From the root of Linera repository, this can be achieved as follows:

export PATH="$PWD/target/debug:$PATH"
source /dev/stdin <<<"$(linera net helper 2>/dev/null)"

Next, start the local Linera network and run a faucet:

FAUCET_PORT=8079
FAUCET_URL=http://localhost:$FAUCET_PORT
linera_spawn linera net up --with-faucet --faucet-port $FAUCET_PORT

# If you're using a testnet, run this instead:
#   LINERA_TMP_DIR=$(mktemp -d)
#   FAUCET_URL=https://faucet.testnet-XXX.linera.net  # for some value XXX

Enable logs for user applications:

export LINERA_APPLICATION_LOGS=true

Create the user wallet and add chains to it:

export LINERA_WALLET="$LINERA_TMP_DIR/wallet.json"
export LINERA_KEYSTORE="$LINERA_TMP_DIR/keystore.json"
export LINERA_STORAGE="rocksdb:$LINERA_TMP_DIR/client.db"

linera wallet init --faucet $FAUCET_URL

INFO_1=($(linera wallet request-chain --faucet $FAUCET_URL))
INFO_2=($(linera wallet request-chain --faucet $FAUCET_URL))
INFO_3=($(linera wallet request-chain --faucet $FAUCET_URL))
CHAIN_1="${INFO_1[0]}"
CHAIN_2="${INFO_2[0]}"
CHAIN_3="${INFO_3[0]}"
OWNER_1="${INFO_1[1]}"
OWNER_2="${INFO_2[1]}"
OWNER_3="${INFO_3[1]}"

Publish and create two fungible applications whose IDs will be used as a parameter for the matching-engine application:

FUN1_APP_ID=$(linera --wait-for-outgoing-messages \
  project publish-and-create examples/fungible \
    --json-argument "{ \"accounts\": {
        \"$OWNER_1\": \"100.\",
        \"$OWNER_2\": \"150.\"
    } }" \
    --json-parameters "{ \"ticker_symbol\": \"FUN1\" }" \
)

FUN2_APP_ID=$(linera --wait-for-outgoing-messages \
  project publish-and-create examples/fungible \
    --json-argument "{ \"accounts\": {
        \"$OWNER_1\": \"100.\",
        \"$OWNER_2\": \"150.\"
    } }" \
    --json-parameters "{ \"ticker_symbol\": \"FUN2\" }" \
)

The flag --wait-for-outgoing-messages waits until a quorum of validators has confirmed that all sent cross-chain messages have been delivered.
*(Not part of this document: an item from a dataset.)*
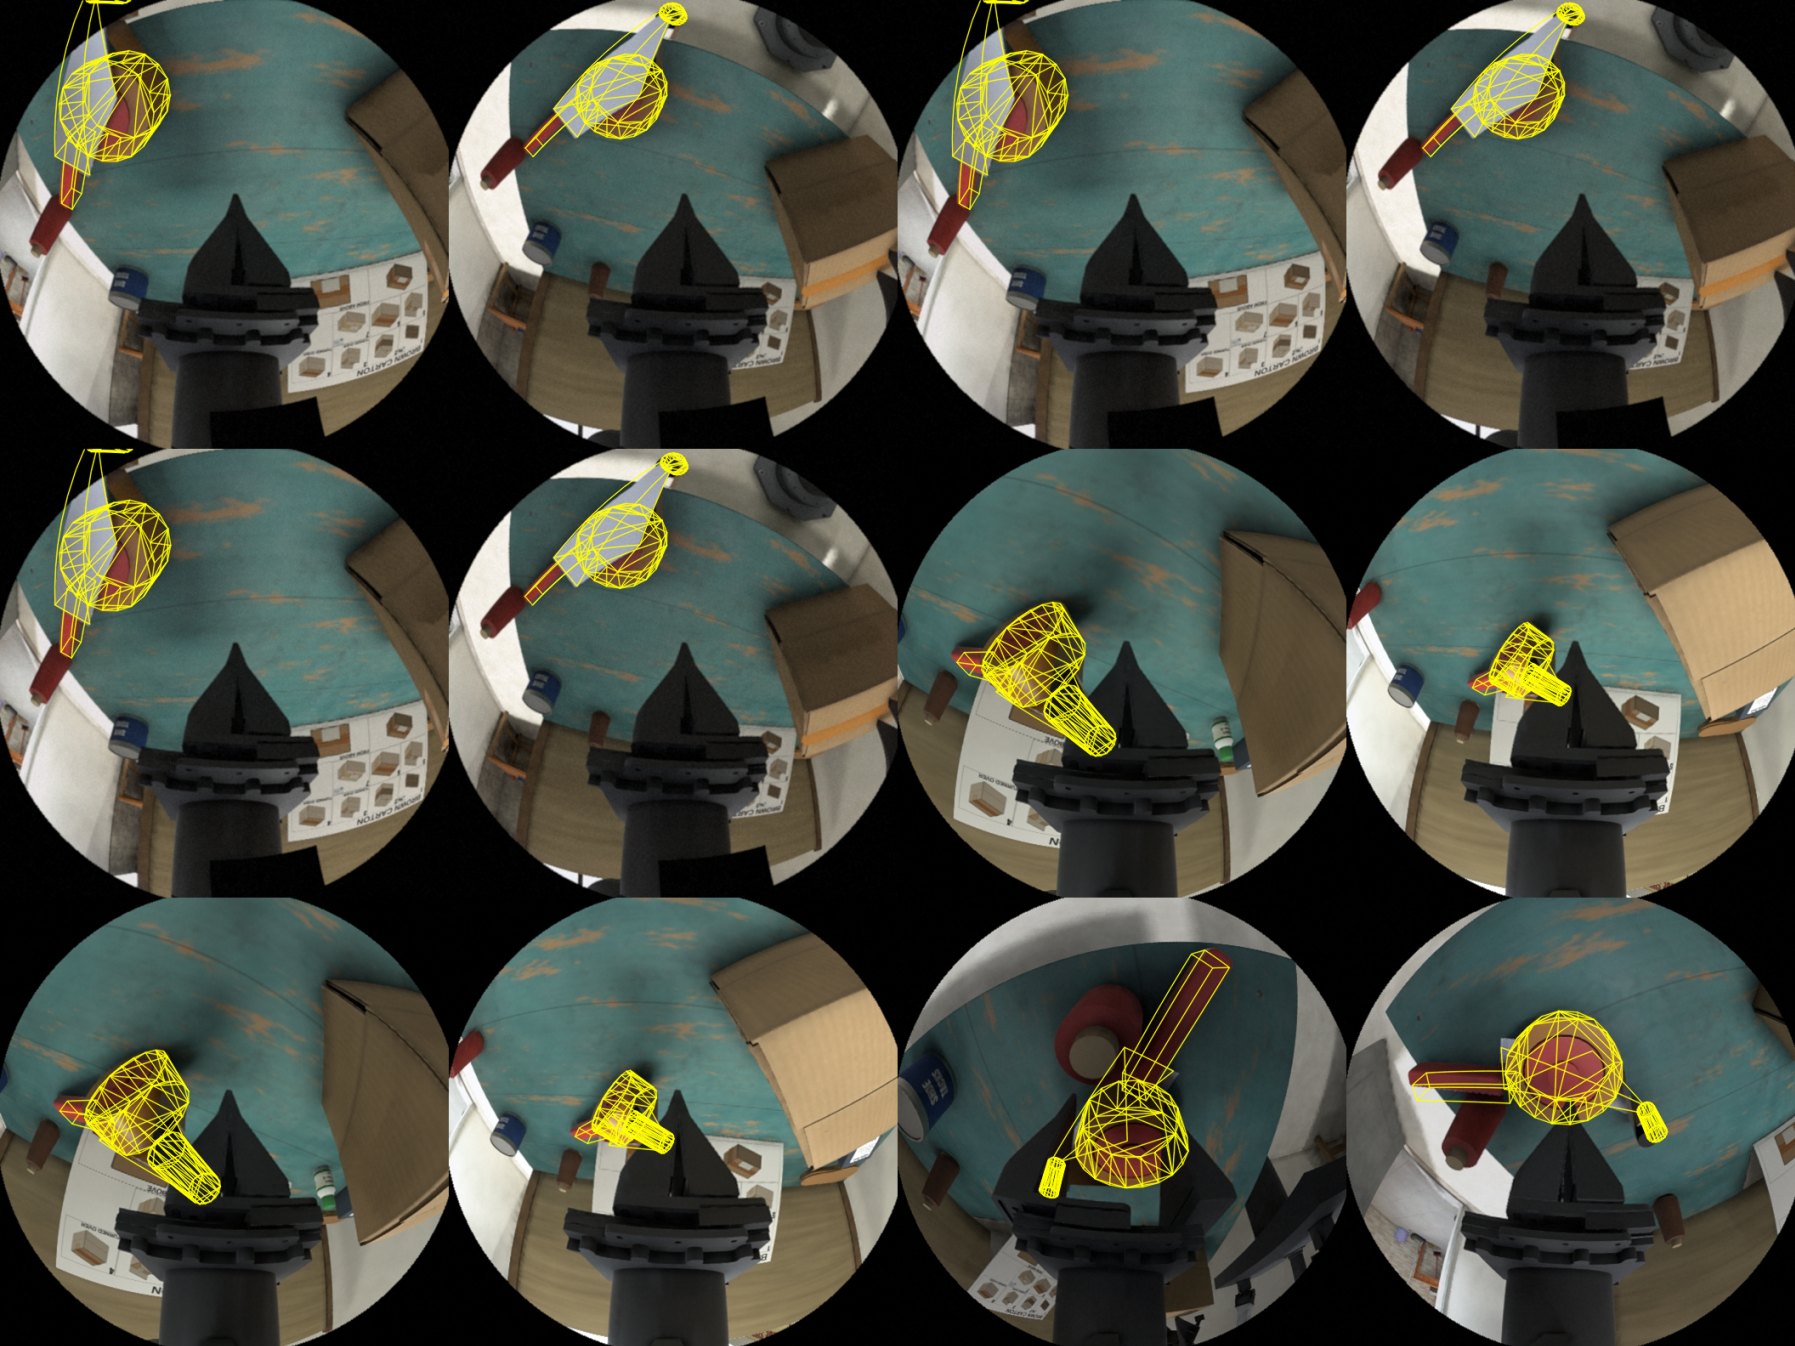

Now, we publish and deploy the Matching Engine application:

MATCHING_ENGINE=$(linera --wait-for-outgoing-messages \
    project publish-and-create examples/matching-engine \
    --json-parameters "{\"tokens\":["\"$FUN1_APP_ID\"","\"$FUN2_APP_ID\""]}" \
    --required-application-ids $FUN1_APP_ID $FUN2_APP_ID)

Using the Matching Engine Application

First, a node service for the current wallet has to be started:

PORT=8080
linera service --port $PORT &

Using GraphiQL

Type each of these in the GraphiQL interface and substitute the env variables with their actual values that we've defined above.

Navigate to the URL you get by running echo "http://localhost:8080/chains/$CHAIN_1/applications/$MATCHING_ENGINE":

To create a Bid order as owner 1, offering to buy 1 FUN1 for 5 FUN2:

mutation {
  executeOrder(
    order: {
        Insert : {
        owner: "$OWNER_1",
        amount: "1",
        nature: Bid,
        price: {
            price:5
        }
      }
    }
  )
}

To query about the bid price:

query {
  bids {
    keys {
      price
    }
  }
}

Atomic Swaps

In general, if you send tokens to a chain owned by someone else, you rely on them for asset availability: If they don't handle your messages, you don't have access to your tokens.

Fortunately, Linera provides a solution based on temporary chains: If the number of parties who want to swap tokens is limited, we can make them all chain owners, allow only Matching Engine operations on the chain, and allow only the Matching Engine to close the chain.

kill %% && sleep 1    # Kill the service so we can use CLI commands for chain 1.

linera --wait-for-outgoing-messages change-ownership \
    --owners "{\"$OWNER_1\":100,\"$OWNER_2\":100}"

linera --wait-for-outgoing-messages change-application-permissions \
    --execute-operations "[\"$MATCHING_ENGINE\"]" \
    --close-chain "[\"$MATCHING_ENGINE\"]"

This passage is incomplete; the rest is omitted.